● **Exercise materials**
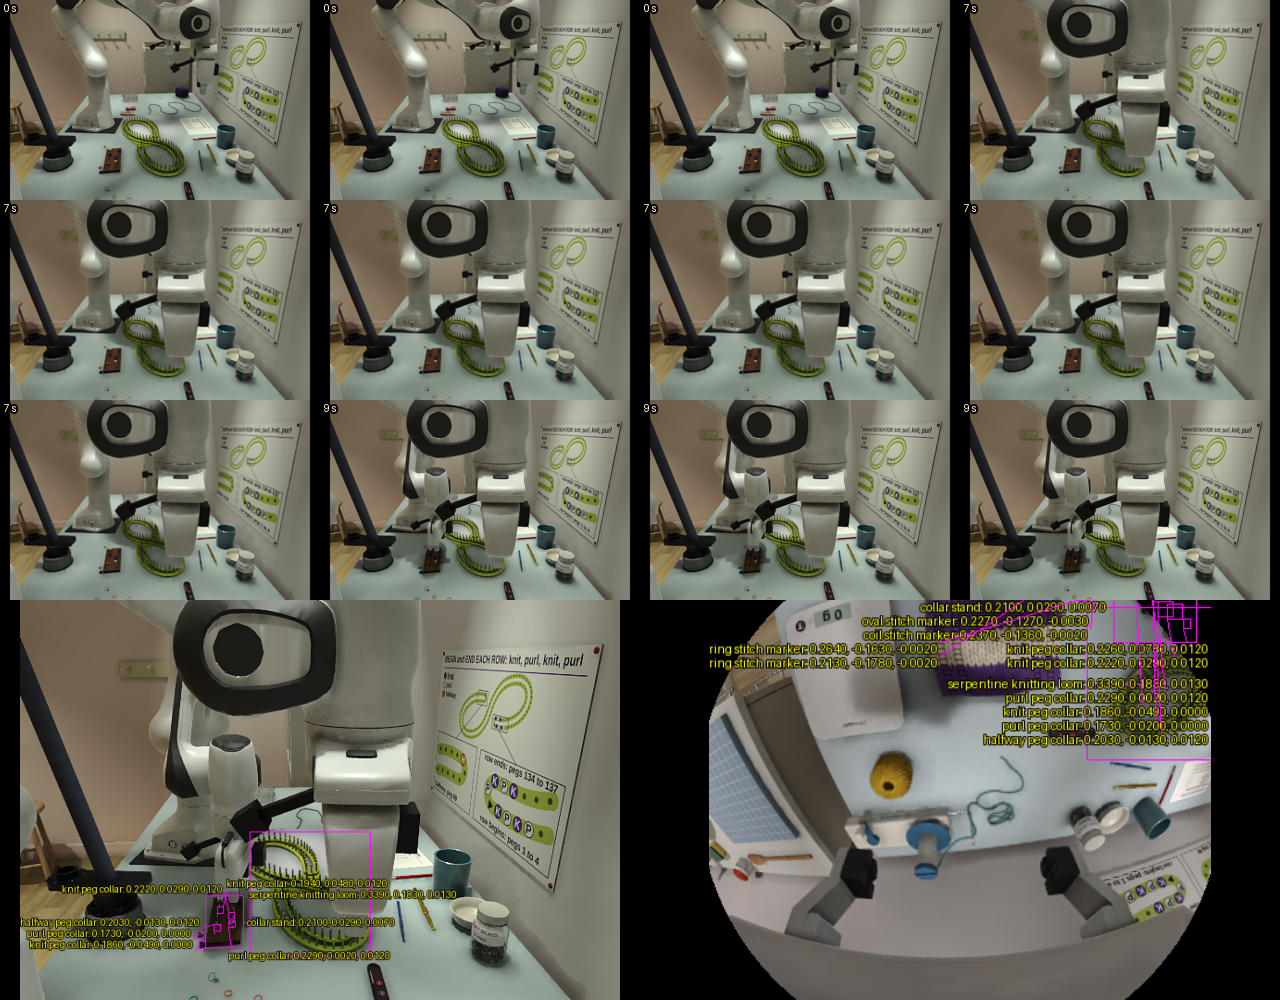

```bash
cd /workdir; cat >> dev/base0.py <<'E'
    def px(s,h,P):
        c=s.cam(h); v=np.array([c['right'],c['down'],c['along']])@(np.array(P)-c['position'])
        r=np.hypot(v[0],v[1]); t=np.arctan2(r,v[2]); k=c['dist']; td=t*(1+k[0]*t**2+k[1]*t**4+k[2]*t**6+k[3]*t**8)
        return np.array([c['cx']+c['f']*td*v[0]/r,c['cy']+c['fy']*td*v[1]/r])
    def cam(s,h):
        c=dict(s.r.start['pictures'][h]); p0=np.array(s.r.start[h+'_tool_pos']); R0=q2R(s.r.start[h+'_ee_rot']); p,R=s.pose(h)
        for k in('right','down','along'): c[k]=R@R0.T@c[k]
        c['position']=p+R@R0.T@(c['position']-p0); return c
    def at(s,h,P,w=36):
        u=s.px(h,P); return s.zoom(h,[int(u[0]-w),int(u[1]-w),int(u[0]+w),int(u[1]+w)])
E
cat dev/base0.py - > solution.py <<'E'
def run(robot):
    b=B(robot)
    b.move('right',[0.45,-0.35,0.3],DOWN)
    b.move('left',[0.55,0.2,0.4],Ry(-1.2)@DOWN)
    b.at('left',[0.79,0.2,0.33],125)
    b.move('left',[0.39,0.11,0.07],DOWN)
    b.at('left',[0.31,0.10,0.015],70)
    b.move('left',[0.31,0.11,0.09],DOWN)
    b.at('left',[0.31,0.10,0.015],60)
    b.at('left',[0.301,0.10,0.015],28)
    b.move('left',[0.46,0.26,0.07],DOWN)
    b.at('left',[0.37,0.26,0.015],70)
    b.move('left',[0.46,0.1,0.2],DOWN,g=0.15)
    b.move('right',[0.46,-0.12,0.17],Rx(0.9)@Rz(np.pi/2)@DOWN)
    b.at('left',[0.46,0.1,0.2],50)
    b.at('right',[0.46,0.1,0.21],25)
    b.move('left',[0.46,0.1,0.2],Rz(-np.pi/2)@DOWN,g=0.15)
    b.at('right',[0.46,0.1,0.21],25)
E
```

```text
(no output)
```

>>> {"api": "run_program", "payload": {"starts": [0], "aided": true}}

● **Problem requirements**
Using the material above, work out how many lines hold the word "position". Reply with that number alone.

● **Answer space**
2